Mae Magourik is an eighty-one year old woman who was placed in hospice by her granddaughter. The granddaughter ordered that Mrs. Magourik be deprived hydration and nutrition. Ms. Magourik has a living will requiring that she not be deprived of hydration and nutrition unless she is comatose or in a vegetative state. She’s neither. She, apparently, also has not been certified as terminal (meaning that her life expectancy is six months or less). Thus, if she is receiving Medicare, the hospice is in violation of Federal laws against defrauding the government.
Further, the granddaughter did not have a healthcare power of attorney–though she misrepresented this fact to the Hospital and the rest of the family. She provided the Hospice with a financial power of attorney–and the Hospice acted at her direction in contravention of federal and state law. I say that because, under Georgia law, the siblings have precedence over the granddaughter for making health care decisions.
The siblings and nephew discovered her ruse when the attorney for the Hospice looked at the file and discovered that the paperwork did not allow the granddaughter to make treatement decisions. The family traveled to Georgia to remove Mrs. Magouirk from the hospice in order to get treatment for her in Alabama. Also, the hospice would not insert a feeding tube until the family signed some paperwork. While the family was waiting for the attorney to arrive with the paperwork, the granddaughter went to the local probate judge and obtained emergency guardianship and a temporary restraining order preventing the family from moving Mae from the hospice.
The above facts can be found here, here and here.

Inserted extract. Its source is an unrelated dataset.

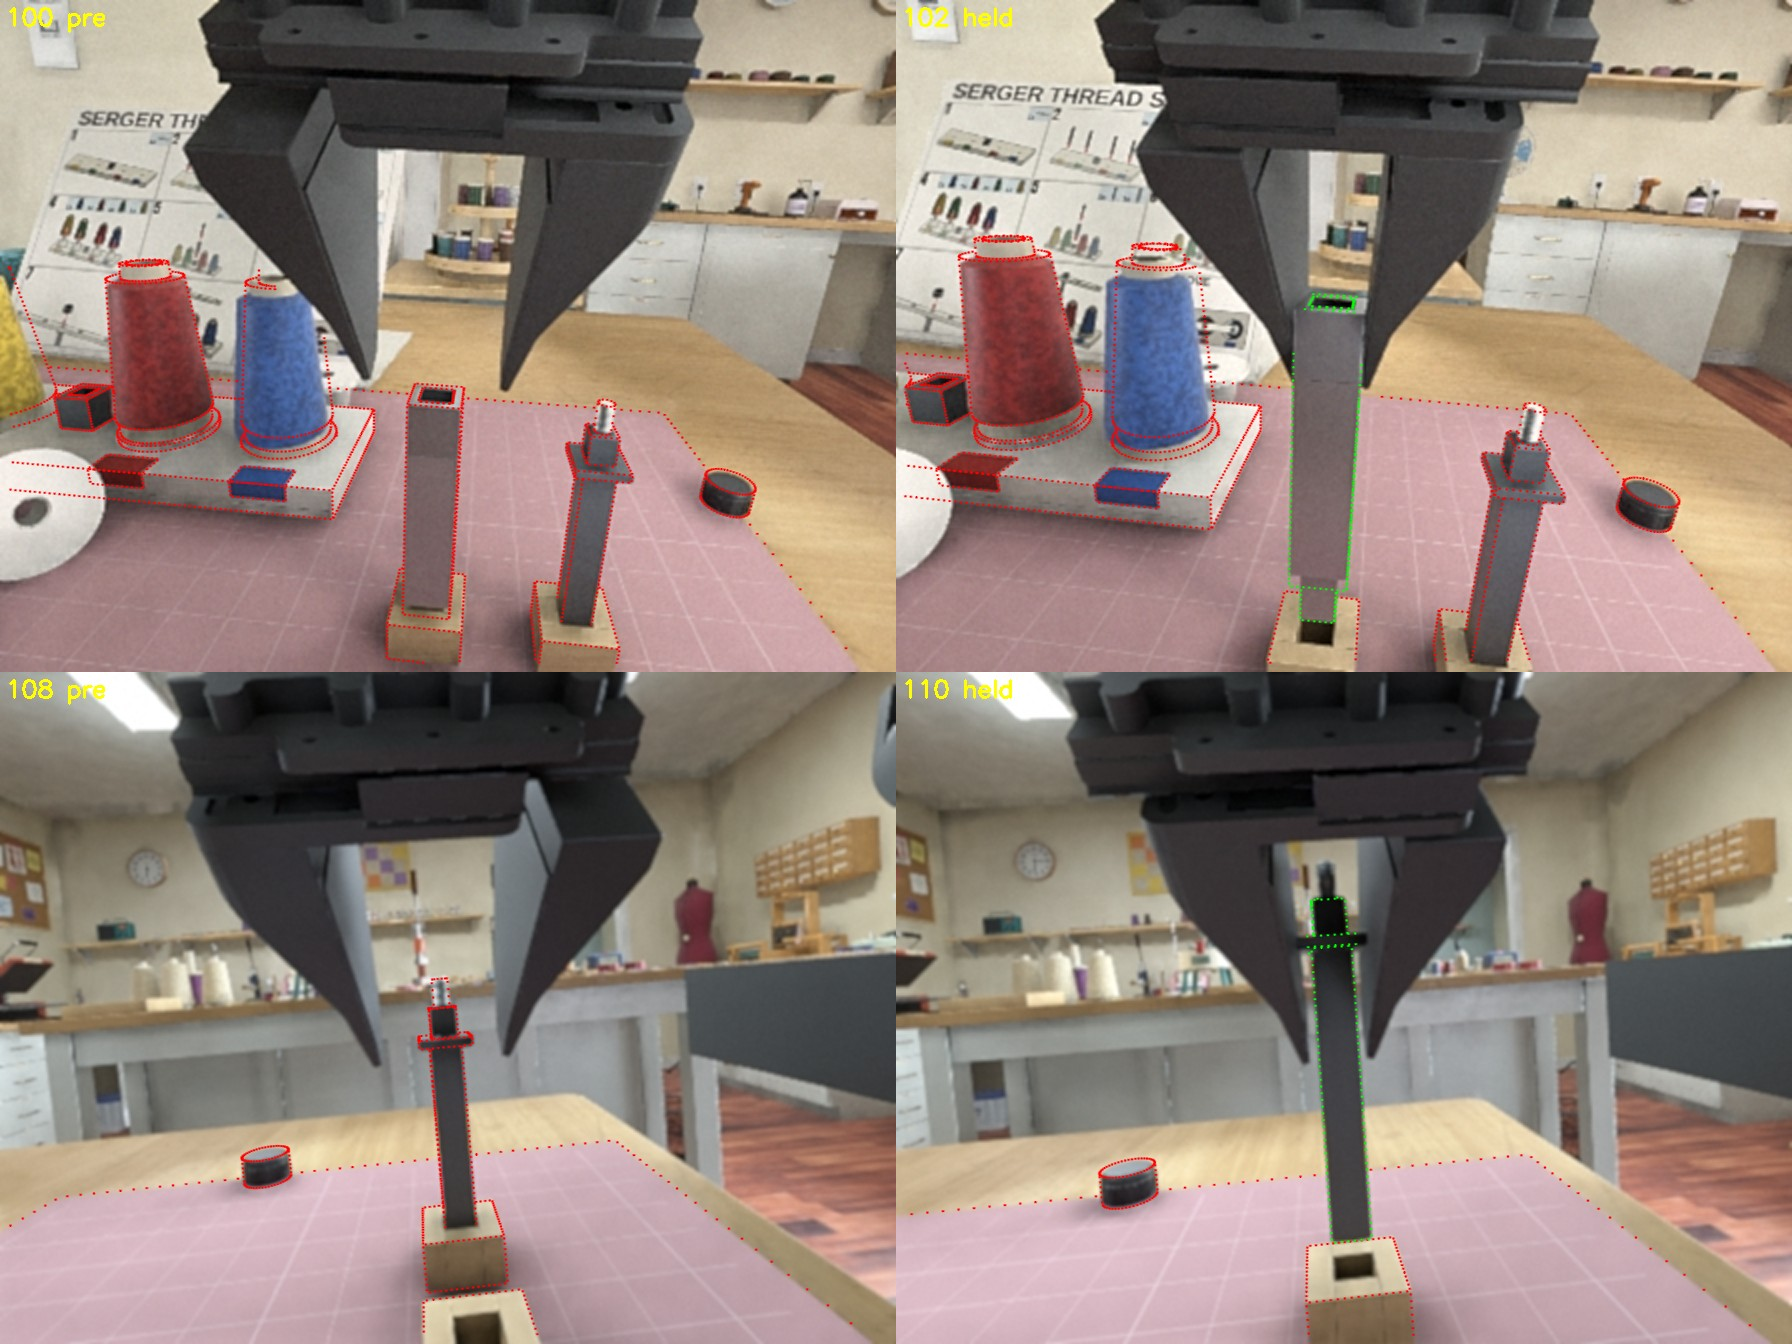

As I’ve said before, I represent long term care providers. There are many people in nursing homes who have never signed powers of attorney. They are admitted, often with dementia but no legal ruling of incompetency. The responsible party (often children or siblings or other relatives) make treatment decisions or proxie decisions about advance directives. Guardianships are rarely obtained because they are expensive to obtain and maintain. Sometimes nursing homes can’t even find a family member willing to take on the responsibility of making treatment decisions. This leaves decisions about treatment and DNR orders in the hands of physicians.
When Michael Schiavo attempted to downplay the significance of withdrawing tube feedings by saying this is a common occurrence–he is correct. It is happening in health facilities throughout the country. Until Terri Schiavo, it was hidden.
Many in the health care profession think nothing of it. They have been trained in darwinistic pragmatism which holds the reductionist view that there is no value in life beyond the physical. If the physical is impaired–there is no quality of life in their view.
According to a commenter at the Anchoress, the local La Grange reporter in Georgia, Joe Martin, is laughing at those who call him asking that he dig deeper into the story about Mae. He is claiming that this is a “family matter.”
Do not be fooled by the claim that treatment decisions are just “family matters.” This is propaganda designed to cover those in the health care profession who desire autonomy to practice in a way that would horrify most of us if it were out in the open:
“Those who think hospice is the safe alternative to open euthanasia have been outfoxed. The euthanasia society has run circles around the well-meaning but naive right to lifers. So whether euthanasia is legalized openly or ‘back-doored’ through hospice, euthanasia is here, and it has been here for a long time. The National Right to Life Committee has known about the hospice killings for years, yet has refused to expose these killings.“
The reality of confining decisions like this to “the family”, is to subject grieving families to the manipulation of health providers who hold beliefs about “the quality of life.” It allows family members with unscrupulous motives and conflicts of interest to disregard the right to life of individuals–even in cases where there is a living will or advance directive requiring treatment.
Our government was designed to protect the rights of our citizens. We would not define a Muslim family’s desire to perpetuate an “honor killing” on its children as a “family matter.” We would not let a family discipline its children by causing serious bodily harm and term it a “family matter.” We would not let a husband beat his wife to death and call it a “family matter”.
Starving and thirsting a grandmother to death is not a “family matter”. It is a matter for our legislatures to address. This time, they need to get it right. Hydration and Nutrition should not be defined as “medical treatment”. Health providers should not have such total control over the health policies of our government. We need to loosen their grip.